JEFFERSON CITY — Local governments in Missouri cannot enact bans, taxes or fees on paper or plastic bags because of a law passed in 2015. A bill currently under consideration in the Missouri Capitol would expand that law to also prevent restrictions on food containers.
The bill is sponsored in the House of Representatives by Rep. Dan Shaul, R-Imperial, and in the Senate by Sen. Wayne Wallingford, R-Cape Girardeau. Shaul is the state director of the Missouri Grocers Association, a position he has held since 2006, according to his bio on the House website.
The bill would stop restrictions and taxes on packaging — including bags, cups, containers and bottles of various materials, like plastic — that restaurants and retailers offer for food and beverages.
In recent years, other communities around the country have moved to ban plastic bags and some of the items in the current bill. In 2016, California voters approved a statewide ban on single-use plastic bags.
“I saw what happened in California, and I didn’t necessarily care for what was happening in California,” Shaul said.
California’s Manhattan Beach and Santa Cruz have also banned all disposable plastics, and in February, the City Council of Malibu voted to ban plastic straws and cutlery, according to the Associated Press.
“I think the best person to decide this is the consumer and the retailer,” Shaul said. ”This is about consumer choice and businesses being able to run themselves.”
“I think it’s overreach,” Shaul said of the local ordinances this bill would prohibit.
Wallingford said the local ordinances that would be prevented under this bill make business complicated by varying rules across jurisdictions. As for the environmental aspect of this bill, Wallingford said “everything we do in this state has an environmental impact.” The issue is determining what that impact is, he said.
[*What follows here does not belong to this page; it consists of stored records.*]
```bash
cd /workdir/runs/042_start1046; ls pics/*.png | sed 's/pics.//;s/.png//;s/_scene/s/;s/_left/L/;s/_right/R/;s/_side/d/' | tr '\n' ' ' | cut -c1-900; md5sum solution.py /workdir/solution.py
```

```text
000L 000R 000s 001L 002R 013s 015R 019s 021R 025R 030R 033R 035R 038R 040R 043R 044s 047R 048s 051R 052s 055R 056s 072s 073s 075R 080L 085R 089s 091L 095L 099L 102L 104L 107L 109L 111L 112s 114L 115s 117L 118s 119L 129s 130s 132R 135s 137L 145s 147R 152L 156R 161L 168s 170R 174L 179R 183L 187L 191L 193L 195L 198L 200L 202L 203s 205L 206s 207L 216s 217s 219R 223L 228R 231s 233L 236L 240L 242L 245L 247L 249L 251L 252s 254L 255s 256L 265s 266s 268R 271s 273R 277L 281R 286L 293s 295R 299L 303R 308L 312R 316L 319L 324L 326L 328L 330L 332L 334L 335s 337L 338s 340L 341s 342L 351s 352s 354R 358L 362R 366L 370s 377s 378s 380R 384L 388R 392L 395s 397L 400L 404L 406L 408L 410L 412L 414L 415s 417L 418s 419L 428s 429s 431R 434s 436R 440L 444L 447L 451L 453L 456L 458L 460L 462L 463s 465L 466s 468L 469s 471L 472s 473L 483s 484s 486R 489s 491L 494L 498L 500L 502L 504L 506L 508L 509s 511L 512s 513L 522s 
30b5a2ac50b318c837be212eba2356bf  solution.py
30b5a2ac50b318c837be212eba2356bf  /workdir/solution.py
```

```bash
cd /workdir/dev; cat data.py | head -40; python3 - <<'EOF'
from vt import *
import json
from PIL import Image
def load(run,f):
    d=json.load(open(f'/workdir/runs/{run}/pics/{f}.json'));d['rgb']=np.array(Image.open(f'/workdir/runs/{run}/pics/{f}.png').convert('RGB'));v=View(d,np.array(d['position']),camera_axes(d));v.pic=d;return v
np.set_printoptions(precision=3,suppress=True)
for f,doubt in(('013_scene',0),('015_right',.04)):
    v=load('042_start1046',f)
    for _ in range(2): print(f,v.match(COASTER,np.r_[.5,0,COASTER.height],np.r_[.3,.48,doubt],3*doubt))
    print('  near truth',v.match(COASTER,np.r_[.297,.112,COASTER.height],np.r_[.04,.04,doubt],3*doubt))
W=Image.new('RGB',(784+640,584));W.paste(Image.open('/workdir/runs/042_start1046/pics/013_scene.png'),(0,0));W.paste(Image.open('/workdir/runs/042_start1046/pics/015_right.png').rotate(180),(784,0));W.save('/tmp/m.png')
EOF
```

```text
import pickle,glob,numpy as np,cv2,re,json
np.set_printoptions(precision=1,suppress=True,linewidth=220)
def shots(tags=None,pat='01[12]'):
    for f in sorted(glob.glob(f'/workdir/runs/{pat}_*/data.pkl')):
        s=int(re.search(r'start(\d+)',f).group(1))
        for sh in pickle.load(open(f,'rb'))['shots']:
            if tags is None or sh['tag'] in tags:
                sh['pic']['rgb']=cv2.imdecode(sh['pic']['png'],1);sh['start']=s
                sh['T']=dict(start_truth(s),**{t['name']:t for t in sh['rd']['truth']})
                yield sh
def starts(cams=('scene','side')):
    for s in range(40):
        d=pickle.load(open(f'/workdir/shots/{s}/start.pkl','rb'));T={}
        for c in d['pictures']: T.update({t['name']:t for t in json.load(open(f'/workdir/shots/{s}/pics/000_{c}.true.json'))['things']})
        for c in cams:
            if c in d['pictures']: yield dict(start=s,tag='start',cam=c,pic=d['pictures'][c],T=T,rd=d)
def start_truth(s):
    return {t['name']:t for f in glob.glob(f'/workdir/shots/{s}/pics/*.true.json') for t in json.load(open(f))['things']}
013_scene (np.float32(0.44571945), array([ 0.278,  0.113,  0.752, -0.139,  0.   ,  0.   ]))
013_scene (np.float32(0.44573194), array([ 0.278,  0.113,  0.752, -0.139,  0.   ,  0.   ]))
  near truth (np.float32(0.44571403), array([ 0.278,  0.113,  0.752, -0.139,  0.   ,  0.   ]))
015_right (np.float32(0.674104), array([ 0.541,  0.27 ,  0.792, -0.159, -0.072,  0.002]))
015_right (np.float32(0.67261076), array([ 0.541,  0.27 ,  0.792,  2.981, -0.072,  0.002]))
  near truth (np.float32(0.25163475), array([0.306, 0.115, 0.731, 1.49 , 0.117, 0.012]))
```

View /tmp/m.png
Rep. Barbara Washington, D-Kansas City, cast one of the three votes against the bill in a hearing of the Economic Development Committee on Tuesday. Nine representatives voted in favor. Washington said a municipality should be able to determine what is bad for its environment, and restrict, ban or tax usage based on that determination.
“Should we not have a right as a municipality to encourage the environment?” Washington said.
In September 2015, the General Assembly passed House Bill 722 over former Gov. Jay Nixon’s veto. The bill, among other things, prevented local governments from imposing bans, fees or taxes on paper or plastic bags. The current bill would expand that law to include bags, cups, packaging, bottles and other containers of various materials used for food service.
Shaul sponsored HB 722, but Wallingford said he was not involved with that bill, other than voting on the Senate floor.
Terry Ganey, a Sierra Club member, spoke in opposition to the bill during a hearing on Feb. 27. In his written testimony, he said, “Communities should be allowed to make their own decisions to protect public health and their natural environment if they feel the state and national government are not taking necessary steps.”
Ganey said he understands that enacting restrictions “may not be something the whole state wants to do. But if the city of Columbia wants to do it, it should be given the opportunity to consider it.”
In 2015, the city discussed the possibility of a plastic bag ban, but the proposal was later withdrawn, according to previous Missourian reporting. Columbia’s sustainability manager, Barbara Buffaloe, said that in 2015, constituents raised questions about the potential costs and logistics associated with a plastic bag ban, and the discussion was tabled to allow time for education and outreach.
During the city’s debate over the proposed ban, the Columbia Environment and Energy Commission submitted a report that said plastic bags “show up as litter in rivers and streams, and entangle wildlife” and “are harmful when eaten by livestock and wildlife.”
Steven Sapp, the city’s community relations director, said he is not aware of any proposals in Columbia to restrict the items mentioned in the current bill.
Proponents of a ban argued in 2015 that the bags are nuisances and are not readily recyclable, Sapp said. Meanwhile, he said, opponents of the ban argued the bags serve multiple purposes, and people wanted to maintain their choice of whether or not to use them.